Concernant le seuil Natura 2000, vous remarquerez que c'était la première fois qu'une dotation – la dotation Natura 2000, devenue dotation de biodiversité dans la phase suivante – était créée sur les aménités rurales. Il me semble qu'un ancien rapporteur général du budget était très proactif sur ce sujet. Sur ce PLF, nous ne pouvons plus agir. En revanche, j'ai donné une mission aux inspecteurs généraux travaillant sur le rapport relatif aux aménités rurales. Lorsque je les ai rencontrés au titre de la note d'étape, qu'ils présenteront au comité interministériel aux ruralités, je leur ai demandé de travailler sur ces questions de dotation, avec des éléments crédibles. Si l'on me demande une dotation à la ruralité de sept milliards d'euros, je ne saurai pas comment procéder. Je préfère le préciser, car les bonnes idées contenues dans les rapports se heurtent souvent au principe de réalité. En revanche, les abaissements de seuil ne peuvent s'envisager que si l'enveloppe augmente. À défaut, les dotations seront frustrantes, puisque des communes ne percevront que quelques dizaines d'euros. Le rapport sur les aménités rurales devra donc pouvoir être nourri sur ce plan, ce qui nous aidera à faire passer un certain nombre de messages.

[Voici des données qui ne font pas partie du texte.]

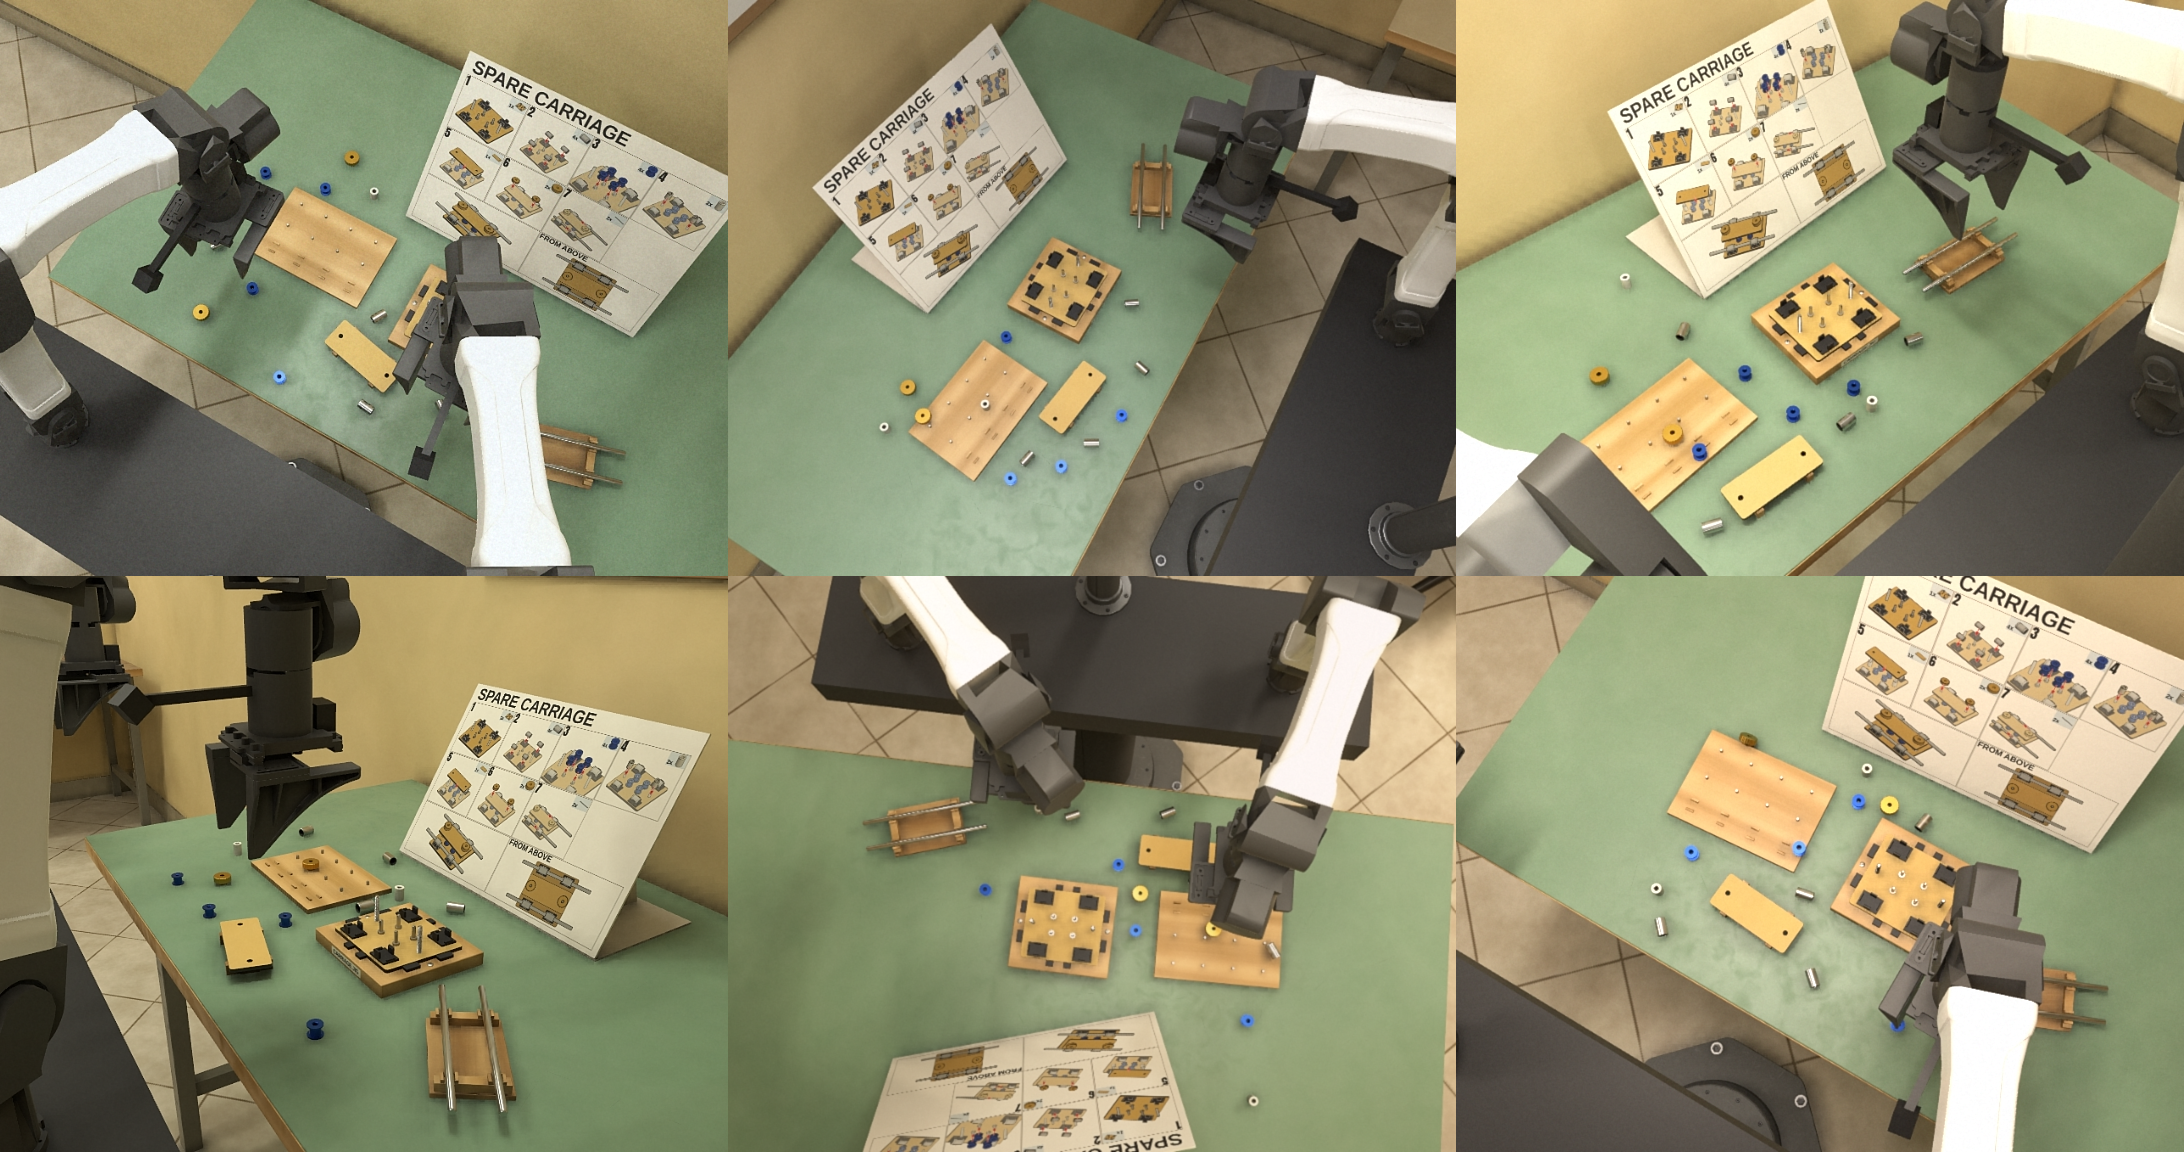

Ce rapport devra aussi comporter des comparaisons européennes, sachant qu'un certain nombre d'entre vous m'ont questionné sur les aménités rurales. À ce stade, la comparaison européenne est inexistante. Je connais les pays dans lesquels j'ai travaillé, qui sont plutôt germaniques, ainsi que les pays dont je suis partiellement originaire, qui sont les pays de l'ex-Yougoslavie et l'Italie. Dans ces régions, l'on observe des éléments intéressants sur les dotations de fonctionnement. Par exemple, en Italie, ces dotations n'émanent pas de l'État, mais des régions. Le système est quelque peu particulier, puisque des dotations de fonctionnement sont calculées sur la non-artificialisation des sols, dans une logique de compensation, dans la mesure où l'on considère qu'il n'y a plus de carbone dès lors que les zones naturelles sont plus nombreuses que les zones urbanisées, ce qui correspond à la réalité de la ruralité. La compensation intervient donc par le biais d'une dotation de fonctionnement régionale. Je cite l'Italie, mais l'Italie n'est pas un État fédéral, même s'il est plus décentralisé que d'autres États, étant entendu que les conseils régionaux italiens ont le pouvoir de légiférer, dans le cadre de la loi nationale, mais de manière assez large. Toutes les provinces et régions autonomes d'Italie ont mis en place ce type de solidarité vis-à-vis des aménités rurales, ce qui est notamment le cas des territoires de montagne du Sud-Tyrol et du Val d'Aoste. Nous devrons donc nous pencher sur ces aménités rurales au travers de ce rapport et du CIR.